Пеструха равнодушно пошевелила губами, выпустив тонкую нитку слюны, потом нагнула голову и понюхала землю, но не нашла ничего съедобного на сухом горячем песке.

— Подожди, еще попасешься, теперь уже будет где пастись, — сказала женщина и вдруг задрожала. Дети, от удивления засунув пальцы в рты, уставились на мать. А она вдруг бросилась к корове, обняла руками ее шею и разразилась неудержимыми слезами.

— Мама! — встревожился младший, но Паручиха не слышала. Она крепко обнимала гладкую теплую шею коровы, прятала лицо в мягкую шерсть. Корова осторожно пошевелила головой, устремив на плачущую женщину глаза цвета осенних каштанов, только что очищенных от зеленой колючей кожуры.

Неудержимые рыдания сотрясали худое, высохшее тело женщины. Они вырывались из горла, они изливались ручьями слез. Слезы лились на шею животного и прокладывали в лоснящейся шерсти темный мокрый след.

— Мама! — все тревожней окликали дети. Они стали тянуть ее за юбку. Вдруг она подняла лицо, сияющее, как солнце, мокрое от слез и беспредельно счастливое.

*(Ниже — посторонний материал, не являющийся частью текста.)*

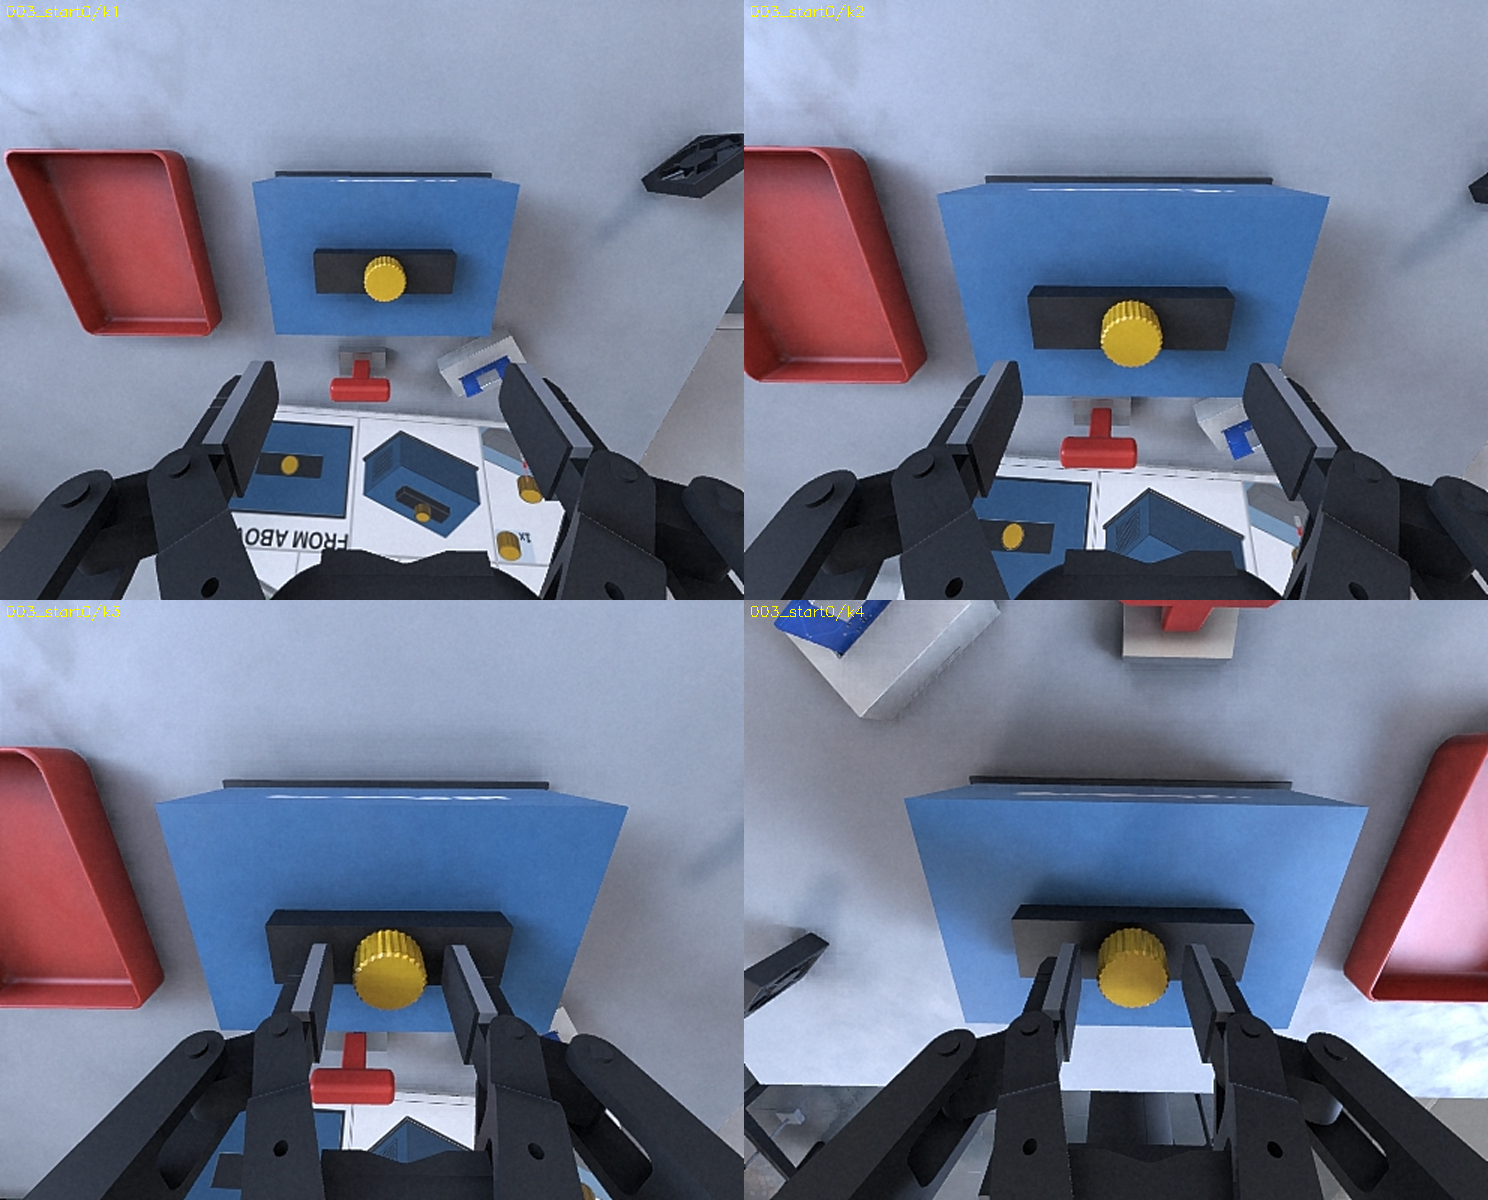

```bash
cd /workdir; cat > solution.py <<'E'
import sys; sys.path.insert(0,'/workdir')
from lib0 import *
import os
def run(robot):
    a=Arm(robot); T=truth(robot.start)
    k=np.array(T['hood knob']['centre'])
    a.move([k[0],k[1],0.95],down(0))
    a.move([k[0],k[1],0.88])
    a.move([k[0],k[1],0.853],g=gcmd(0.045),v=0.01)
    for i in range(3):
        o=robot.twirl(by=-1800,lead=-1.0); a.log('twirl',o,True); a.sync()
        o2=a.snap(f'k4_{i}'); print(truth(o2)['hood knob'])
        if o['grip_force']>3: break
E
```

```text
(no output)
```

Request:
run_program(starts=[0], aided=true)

Вмиг разгладились глубокие борозды, которые провели на коже долгие трудные дни, заблестели глаза. Паручиха вдруг помолодела, словно вернулись прежние дни, когда она была не вдовой, обремененной кучей детей, а молодой девушкой, поющей над озером девичью песню и упорно верящей, что будущее лучше того, что было.

Дети изумленно глядели на это новое, незнакомое им лицо. Паручиха улыбнулась им, привычным движением утерла нос концом вылинявшего платка и хлопнула корову по спине.

— Ну, пойдем домой! — сказала она бодро, и шествие тронулось — большая пестрая корова, женщина и стайка еле поспевающих за ней малышей.

Несколько дней продолжался дележ и разговоры о нем. Некоторые, едва успев опомниться от счастья, решили, что их обидели. Они не давали покоя Овсеенко, приходили, просили еще раз пересмотреть, переменить.

— Наверно, уж никогда так не будет, чтобы было хорошо, — скулила Мультынючиха. — К примеру, которые получили живье — им еще сеять надо. А кто получил картофельное поле — тем только выкопать, у них уж и есть на зиму.